Craig Wedren (Shudder to Think) Talks Death Grips’ Niggas on the Moon

When I first took LSD, it felt like coming home.

When I first took LSD, it felt like coming home.

Ditto, the first time I heard Death Grips — although I was more frightened by them than I was by acid.  It was the “Guillotine” video.

Death Grips are much better than other bands. (For the sake of this piece, I’ll call them a “band.”)  Their videos make me laugh/scared, and happily I don’t know much about them outside the spate of songs and videos I adore/abhor.

Here’s the obvious: Death Grips is drummer/producer Zach Hill and rapper Stefan “Ride” Burnett, who sings with a mouthful of marbles and narc-soaked cotton.

Or maybe it’s a trio.  There seems to be a stuntcock producer named Andy “Flatlander” Morin who comes and goes as he pleases.

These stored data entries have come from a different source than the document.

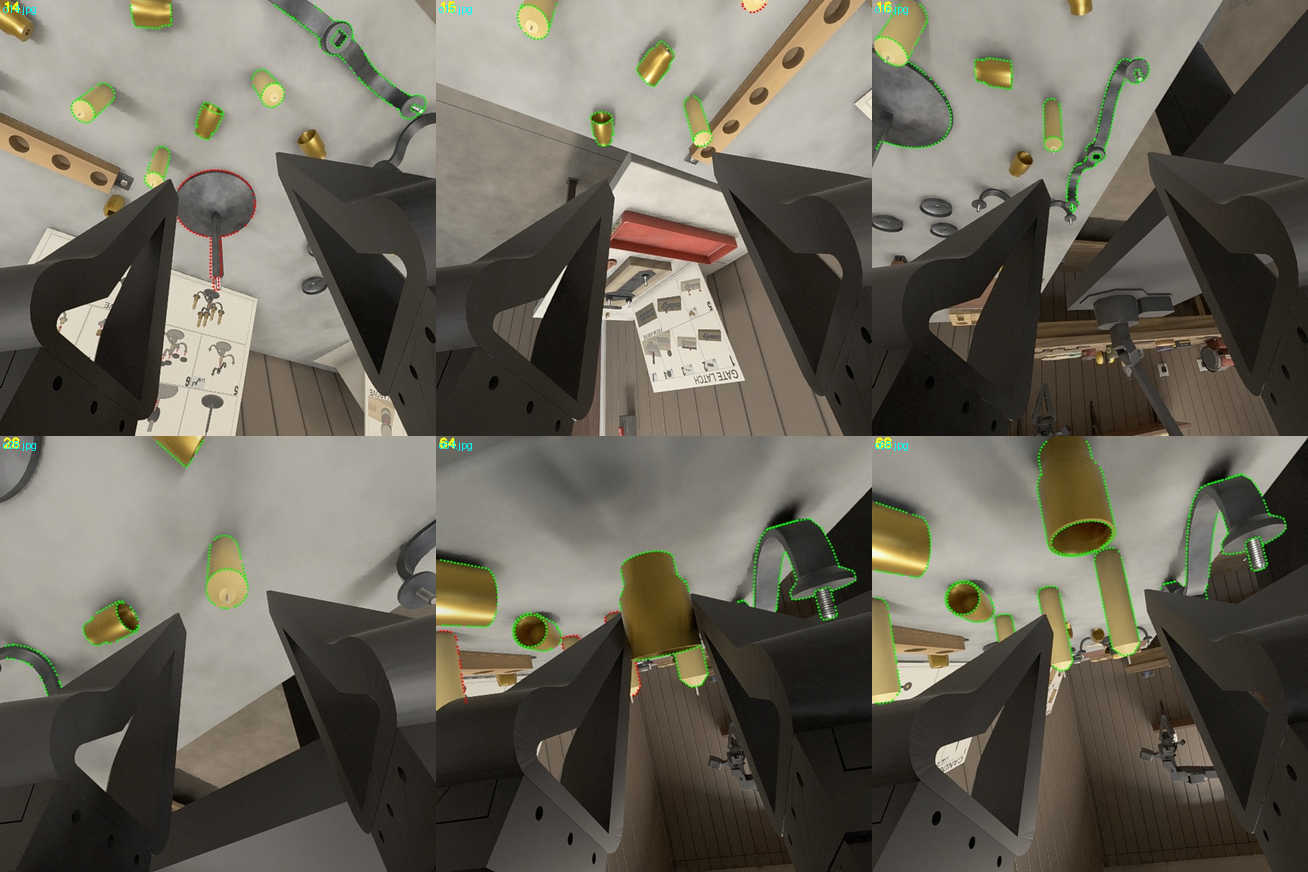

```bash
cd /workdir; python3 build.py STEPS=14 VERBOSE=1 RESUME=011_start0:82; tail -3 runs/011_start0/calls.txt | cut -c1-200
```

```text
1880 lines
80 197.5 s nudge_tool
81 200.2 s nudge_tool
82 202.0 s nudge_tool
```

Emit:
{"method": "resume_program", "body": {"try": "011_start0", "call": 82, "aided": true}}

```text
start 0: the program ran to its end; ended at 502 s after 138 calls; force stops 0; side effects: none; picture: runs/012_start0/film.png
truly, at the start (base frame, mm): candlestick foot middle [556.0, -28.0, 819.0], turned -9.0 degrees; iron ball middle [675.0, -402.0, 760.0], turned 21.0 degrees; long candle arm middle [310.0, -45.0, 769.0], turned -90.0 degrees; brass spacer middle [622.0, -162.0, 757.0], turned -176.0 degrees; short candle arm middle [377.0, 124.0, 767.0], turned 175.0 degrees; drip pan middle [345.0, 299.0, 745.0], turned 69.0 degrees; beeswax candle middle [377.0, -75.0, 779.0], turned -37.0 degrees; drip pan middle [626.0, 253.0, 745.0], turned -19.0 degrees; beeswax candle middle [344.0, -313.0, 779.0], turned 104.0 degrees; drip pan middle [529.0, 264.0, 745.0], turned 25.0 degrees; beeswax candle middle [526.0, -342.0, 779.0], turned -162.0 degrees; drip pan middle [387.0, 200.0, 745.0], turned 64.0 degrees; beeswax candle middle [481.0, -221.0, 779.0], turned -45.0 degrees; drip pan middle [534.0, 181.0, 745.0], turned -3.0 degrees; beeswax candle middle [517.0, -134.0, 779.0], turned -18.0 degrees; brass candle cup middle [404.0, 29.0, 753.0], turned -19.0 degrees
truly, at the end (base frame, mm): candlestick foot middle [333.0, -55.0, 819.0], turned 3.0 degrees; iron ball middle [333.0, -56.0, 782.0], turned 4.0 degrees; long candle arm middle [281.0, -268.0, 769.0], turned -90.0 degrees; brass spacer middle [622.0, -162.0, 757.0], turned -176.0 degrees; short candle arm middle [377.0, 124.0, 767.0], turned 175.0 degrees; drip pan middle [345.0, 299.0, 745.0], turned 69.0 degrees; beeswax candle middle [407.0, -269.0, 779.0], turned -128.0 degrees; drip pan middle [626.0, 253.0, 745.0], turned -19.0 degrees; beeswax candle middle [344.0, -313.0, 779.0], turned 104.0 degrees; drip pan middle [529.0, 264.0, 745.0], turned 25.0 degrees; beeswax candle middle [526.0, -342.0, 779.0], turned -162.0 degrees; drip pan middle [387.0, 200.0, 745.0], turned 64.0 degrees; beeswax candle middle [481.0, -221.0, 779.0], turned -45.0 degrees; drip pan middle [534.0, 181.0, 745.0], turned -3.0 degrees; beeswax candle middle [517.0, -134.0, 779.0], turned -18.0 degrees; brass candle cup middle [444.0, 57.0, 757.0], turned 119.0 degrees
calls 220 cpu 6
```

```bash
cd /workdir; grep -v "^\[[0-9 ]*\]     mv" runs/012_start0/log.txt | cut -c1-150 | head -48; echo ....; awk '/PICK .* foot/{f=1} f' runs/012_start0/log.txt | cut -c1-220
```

The lyrics are dreamlike and nightmare-inducing and funny and very organic feeling to me. I get a distinctly Californian vibe from Death Grips, but maybe that’s because I know they’re from Sacramento. Either way, there’s a particular kind of dread, an end-of-continent nihilism that reminds me of the feeling I used to get (and love) from the Germs, Gun Club and good Black Flag, which felt uniquely regional to me — a true abyss and its peculiar art waste.  Now that I live in California — Hollywood, no less — it doesn’t feel romantic. The local desperation is generally not expressed via art or excellent poetry, which makes me appreciate a group like Death Grips all the more.

Death Grips is inexplicably popular, which says something about where we’re at, both good and bad, right now.

I’m particularly surprised that ladies like Death Grips.

I went online last year and found a live clip that was full of what looked less like music geeks, or even hipsters, but straight Vegas dollies partying to Death Grips’ live scree, acting like everything was perfectly normal. “Awesome!” even.  Is there a new wave of secret genies who dress mall but think Xenakis that I don’t know about? I’m skeptical. Hopeful, but I mean, come on.  This is not a love song.

In the swirl of 2014, meritocracy seems to bubble alongside trad corporatism (and anything you can dream of in between), so we have Death Grips as a buzz band three years running.

Their music is, by the way, totally fun. When I hear it, I get giddy and grin and laugh and pay attention and walk away inspired. Death Grips gets me.

Their new album — or rather, part one of their new album — Niggas on the Moon (the second installment, Jenny Death, is forthcoming and the set will eventually be released as a double album called The Powers That B), appeared without warning in the middle of the night and has been getting decidedly mixed reviews, but I’m not hearing that at all — I think it’s just grand.

For this album, they cut up and manipulated Björk’s voice, which they generally used — wisely — as an instrument in the tracks, and not as a lead vocal.  She’s basically the guitar.

I don’t generally ingest Death Grips’ music in album-length doses, but more like a powder that keeps me tucked in and grinning while I glide through the boring effluvia of other current indie music, most of which makes classic adult contemporary sound like early Swans.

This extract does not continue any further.